On Thursday, Stifel, a financial services firm, adjusted its outlook on General Mills (NYSE:GIS), reducing the stock's price target to $78 from $82 while sustaining a Buy rating. Currently trading at $63.91, near its 52-week low, InvestingPro analysis suggests the stock is slightly undervalued, with a P/E ratio of 14.34.
The revision follows General Mills' second-quarter fiscal year 2025 earnings report, which revealed a 12% rise in earnings per share (EPS) to $1.40, surpassing consensus estimates. The increase was primarily due to favorable inventory phasing, largely attributed to the timing of holidays, which is anticipated to revert in the latter half of the fiscal year.
General Mills, known for its portfolio of consumer food brands, has revised its full-year 2025 guidance downward, incorporating increased investment to maintain market share advancements and achieve sustainable growth.
Stifel has adjusted its EPS forecast for General Mills to $4.44, a slight decrease of $0.08, indicating a 2% decline for the year. Despite near-term challenges, the company maintains a strong dividend profile with a 3.76% yield and an impressive 54-year streak of consistent dividend payments, according to InvestingPro data.

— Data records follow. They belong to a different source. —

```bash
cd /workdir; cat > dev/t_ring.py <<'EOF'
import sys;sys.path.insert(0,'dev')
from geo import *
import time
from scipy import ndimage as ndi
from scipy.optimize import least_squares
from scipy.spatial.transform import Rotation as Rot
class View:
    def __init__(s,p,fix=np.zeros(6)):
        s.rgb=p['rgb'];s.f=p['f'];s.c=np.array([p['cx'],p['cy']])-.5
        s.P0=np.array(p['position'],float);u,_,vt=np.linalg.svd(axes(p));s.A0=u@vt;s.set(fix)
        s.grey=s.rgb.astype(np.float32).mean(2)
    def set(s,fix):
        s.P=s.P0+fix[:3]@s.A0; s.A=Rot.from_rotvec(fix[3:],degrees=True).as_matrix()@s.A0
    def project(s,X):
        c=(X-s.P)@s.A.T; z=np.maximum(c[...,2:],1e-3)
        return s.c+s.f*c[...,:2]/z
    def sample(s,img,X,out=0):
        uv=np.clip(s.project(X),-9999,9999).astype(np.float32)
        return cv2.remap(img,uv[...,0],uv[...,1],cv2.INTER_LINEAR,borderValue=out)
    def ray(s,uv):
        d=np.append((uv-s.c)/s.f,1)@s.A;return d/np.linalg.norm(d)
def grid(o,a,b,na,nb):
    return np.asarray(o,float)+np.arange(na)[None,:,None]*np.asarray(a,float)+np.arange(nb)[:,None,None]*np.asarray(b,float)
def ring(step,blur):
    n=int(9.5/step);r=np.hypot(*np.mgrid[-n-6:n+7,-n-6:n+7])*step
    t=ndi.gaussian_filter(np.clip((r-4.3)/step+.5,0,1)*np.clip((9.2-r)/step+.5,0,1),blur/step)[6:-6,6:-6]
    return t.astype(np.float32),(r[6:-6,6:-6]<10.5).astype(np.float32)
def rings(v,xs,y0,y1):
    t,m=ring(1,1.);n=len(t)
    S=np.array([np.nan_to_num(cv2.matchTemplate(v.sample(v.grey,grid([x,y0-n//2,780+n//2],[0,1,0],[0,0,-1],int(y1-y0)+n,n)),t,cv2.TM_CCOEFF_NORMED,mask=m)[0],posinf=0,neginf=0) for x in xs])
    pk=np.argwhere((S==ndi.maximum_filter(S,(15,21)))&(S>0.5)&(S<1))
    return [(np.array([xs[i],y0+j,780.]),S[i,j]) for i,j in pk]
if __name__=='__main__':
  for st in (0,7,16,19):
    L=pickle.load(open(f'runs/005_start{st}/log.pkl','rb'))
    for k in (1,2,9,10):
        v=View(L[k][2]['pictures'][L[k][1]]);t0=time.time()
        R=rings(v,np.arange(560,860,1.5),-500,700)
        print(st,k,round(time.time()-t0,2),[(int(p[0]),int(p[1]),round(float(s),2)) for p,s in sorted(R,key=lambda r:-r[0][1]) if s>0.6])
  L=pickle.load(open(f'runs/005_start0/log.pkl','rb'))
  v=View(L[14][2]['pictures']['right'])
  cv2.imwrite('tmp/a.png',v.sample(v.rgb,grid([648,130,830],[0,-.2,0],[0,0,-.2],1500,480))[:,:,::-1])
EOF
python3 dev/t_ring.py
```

For the second half of fiscal year 2025, an 8% decrease in operating profit is projected by Stifel, including a more pronounced 10% drop in the third quarter. This expected downturn is seen as a correction of the favorable second-quarter results, where timing benefits played a significant role in the company's performance.
Stifel's maintained Buy rating suggests confidence in General Mills' long-term prospects despite the anticipated short-term challenges. The firm's revised price target of $78 reflects the updated earnings expectations and the investments that General Mills plans to make in pursuit of continued market share and growth.
InvestingPro subscribers can access detailed financial health metrics, which currently show a "Good" overall score, along with 8 additional exclusive ProTips and comprehensive valuation analysis in the Pro Research Report.
In other recent news, General Mills has experienced significant financial developments, surpassing consensus estimates on both revenue and earnings in its second-quarter fiscal year 2025 results.
The company reported revenues of $5.24 billion, a 2.3% increase over analyst expectations, and organic sales growth of 1.0% year-over-year. However, General Mills revised its full-year 2025 guidance downwards, now forecasting organic sales at the lower end of the flat to 1% growth range.
Analysts have responded to these developments, with Bernstein SocGen Group revising its price target for General Mills to $68 from $69, maintaining a Market Perform rating, while Mizuho (NYSE:MFG), Citi, and Jefferies have maintained Neutral stances. Jefferies cut the target to $66 due to price concerns, whereas Stifel reaffirmed its Buy rating on General Mills, maintaining a price target of $82.
In the midst of these financial shifts, General Mills has also been linked to potential mergers and acquisitions that could dilute earnings per share by approximately 4%. These recent developments, along with shifts in the food and beverage sector, such as a downturn in Kraft Heinz (NASDAQ:KHC)'s stock following General Mills' lowered annual profit forecast, provide investors with a comprehensive view of the company's current financial landscape.